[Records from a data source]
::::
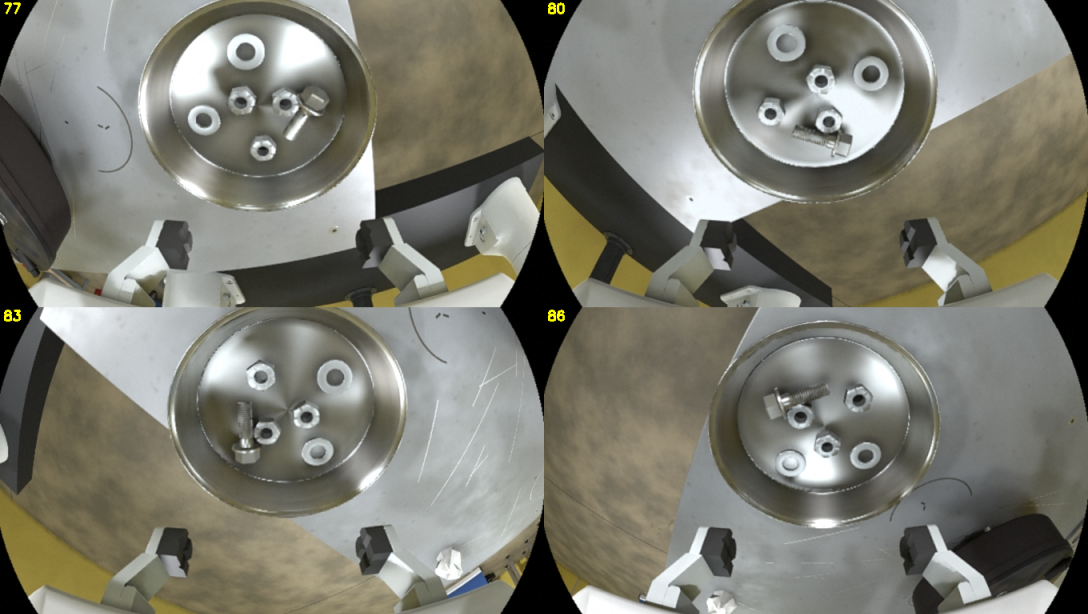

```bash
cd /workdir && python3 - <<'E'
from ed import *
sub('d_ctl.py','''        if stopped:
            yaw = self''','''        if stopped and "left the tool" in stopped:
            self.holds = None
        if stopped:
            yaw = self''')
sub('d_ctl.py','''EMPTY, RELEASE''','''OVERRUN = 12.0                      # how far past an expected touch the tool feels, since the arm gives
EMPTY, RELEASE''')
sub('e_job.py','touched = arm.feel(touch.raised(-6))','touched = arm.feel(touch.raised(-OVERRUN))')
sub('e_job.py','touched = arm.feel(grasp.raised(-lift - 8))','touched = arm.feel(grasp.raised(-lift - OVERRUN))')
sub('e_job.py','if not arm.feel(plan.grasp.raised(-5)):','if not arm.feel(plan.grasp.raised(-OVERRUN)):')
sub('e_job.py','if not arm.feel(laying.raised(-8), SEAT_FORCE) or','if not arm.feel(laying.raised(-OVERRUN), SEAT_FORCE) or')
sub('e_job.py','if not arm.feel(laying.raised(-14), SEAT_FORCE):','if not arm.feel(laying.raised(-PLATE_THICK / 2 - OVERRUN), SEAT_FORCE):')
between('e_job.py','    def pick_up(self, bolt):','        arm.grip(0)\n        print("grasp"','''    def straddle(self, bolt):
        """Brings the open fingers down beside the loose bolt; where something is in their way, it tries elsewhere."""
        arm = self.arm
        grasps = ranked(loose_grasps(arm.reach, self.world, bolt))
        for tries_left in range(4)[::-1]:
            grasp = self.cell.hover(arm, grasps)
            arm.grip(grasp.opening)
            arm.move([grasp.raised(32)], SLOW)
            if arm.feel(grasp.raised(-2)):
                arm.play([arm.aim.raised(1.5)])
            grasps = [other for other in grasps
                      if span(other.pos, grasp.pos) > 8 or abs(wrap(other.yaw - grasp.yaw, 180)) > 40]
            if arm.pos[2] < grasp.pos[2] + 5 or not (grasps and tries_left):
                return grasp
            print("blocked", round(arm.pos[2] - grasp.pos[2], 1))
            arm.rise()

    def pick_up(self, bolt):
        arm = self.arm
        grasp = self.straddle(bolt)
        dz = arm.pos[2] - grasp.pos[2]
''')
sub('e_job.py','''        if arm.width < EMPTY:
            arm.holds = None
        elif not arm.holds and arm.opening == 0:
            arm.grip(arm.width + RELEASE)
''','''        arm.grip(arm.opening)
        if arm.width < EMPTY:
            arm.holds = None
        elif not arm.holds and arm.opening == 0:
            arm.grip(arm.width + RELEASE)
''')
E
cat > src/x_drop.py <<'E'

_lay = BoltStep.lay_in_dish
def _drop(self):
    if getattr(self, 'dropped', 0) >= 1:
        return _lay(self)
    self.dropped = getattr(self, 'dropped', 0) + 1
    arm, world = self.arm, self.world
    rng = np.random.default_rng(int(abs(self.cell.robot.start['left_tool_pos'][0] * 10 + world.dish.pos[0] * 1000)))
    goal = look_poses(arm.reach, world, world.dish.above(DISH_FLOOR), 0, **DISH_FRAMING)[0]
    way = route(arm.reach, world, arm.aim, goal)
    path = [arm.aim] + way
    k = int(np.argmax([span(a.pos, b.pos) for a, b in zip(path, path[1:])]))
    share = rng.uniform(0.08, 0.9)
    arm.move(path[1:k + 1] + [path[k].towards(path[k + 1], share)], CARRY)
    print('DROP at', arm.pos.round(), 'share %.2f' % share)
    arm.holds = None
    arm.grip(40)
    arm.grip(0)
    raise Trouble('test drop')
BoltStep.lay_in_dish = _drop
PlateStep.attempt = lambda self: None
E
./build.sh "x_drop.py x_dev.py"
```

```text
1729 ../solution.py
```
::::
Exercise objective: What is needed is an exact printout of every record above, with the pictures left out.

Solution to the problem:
```bash
cd /workdir && python3 - <<'E'
from ed import *
sub('d_ctl.py','''        if stopped:
            yaw = self''','''        if stopped and "left the tool" in stopped:
            self.holds = None
        if stopped:
            yaw = self''')
sub('d_ctl.py','''EMPTY, RELEASE''','''OVERRUN = 12.0                      # how far past an expected touch the tool feels, since the arm gives
EMPTY, RELEASE''')
sub('e_job.py','touched = arm.feel(touch.raised(-6))','touched = arm.feel(touch.raised(-OVERRUN))')
sub('e_job.py','touched = arm.feel(grasp.raised(-lift - 8))','touched = arm.feel(grasp.raised(-lift - OVERRUN))')
sub('e_job.py','if not arm.feel(plan.grasp.raised(-5)):','if not arm.feel(plan.grasp.raised(-OVERRUN)):')
sub('e_job.py','if not arm.feel(laying.raised(-8), SEAT_FORCE) or','if not arm.feel(laying.raised(-OVERRUN), SEAT_FORCE) or')
sub('e_job.py','if not arm.feel(laying.raised(-14), SEAT_FORCE):','if not arm.feel(laying.raised(-PLATE_THICK / 2 - OVERRUN), SEAT_FORCE):')
between('e_job.py','    def pick_up(self, bolt):','        arm.grip(0)\n        print("grasp"','''    def straddle(self, bolt):
        """Brings the open fingers down beside the loose bolt; where something is in their way, it tries elsewhere."""
        arm = self.arm
        grasps = ranked(loose_grasps(arm.reach, self.world, bolt))
        for tries_left in range(4)[::-1]:
            grasp = self.cell.hover(arm, grasps)
            arm.grip(grasp.opening)
            arm.move([grasp.raised(32)], SLOW)
            if arm.feel(grasp.raised(-2)):
                arm.play([arm.aim.raised(1.5)])
            grasps = [other for other in grasps
                      if span(other.pos, grasp.pos) > 8 or abs(wrap(other.yaw - grasp.yaw, 180)) > 40]
            if arm.pos[2] < grasp.pos[2] + 5 or not (grasps and tries_left):
                return grasp
            print("blocked", round(arm.pos[2] - grasp.pos[2], 1))
            arm.rise()

    def pick_up(self, bolt):
        arm = self.arm
        grasp = self.straddle(bolt)
        dz = arm.pos[2] - grasp.pos[2]
''')
sub('e_job.py','''        if arm.width < EMPTY:
            arm.holds = None
        elif not arm.holds and arm.opening == 0:
            arm.grip(arm.width + RELEASE)
''','''        arm.grip(arm.opening)
        if arm.width < EMPTY:
            arm.holds = None
        elif not arm.holds and arm.opening == 0:
            arm.grip(arm.width + RELEASE)
''')
E
cat > src/x_drop.py <<'E'

_lay = BoltStep.lay_in_dish
def _drop(self):
    if getattr(self, 'dropped', 0) >= 1:
        return _lay(self)
    self.dropped = getattr(self, 'dropped', 0) + 1
    arm, world = self.arm, self.world
    rng = np.random.default_rng(int(abs(self.cell.robot.start['left_tool_pos'][0] * 10 + world.dish.pos[0] * 1000)))
    goal = look_poses(arm.reach, world, world.dish.above(DISH_FLOOR), 0, **DISH_FRAMING)[0]
    way = route(arm.reach, world, arm.aim, goal)
    path = [arm.aim] + way
    k = int(np.argmax([span(a.pos, b.pos) for a, b in zip(path, path[1:])]))
    share = rng.uniform(0.08, 0.9)
    arm.move(path[1:k + 1] + [path[k].towards(path[k + 1], share)], CARRY)
    print('DROP at', arm.pos.round(), 'share %.2f' % share)
    arm.holds = None
    arm.grip(40)
    arm.grip(0)
    raise Trouble('test drop')
BoltStep.lay_in_dish = _drop
PlateStep.attempt = lambda self: None
E
./build.sh "x_drop.py x_dev.py"
```

```text
1729 ../solution.py
```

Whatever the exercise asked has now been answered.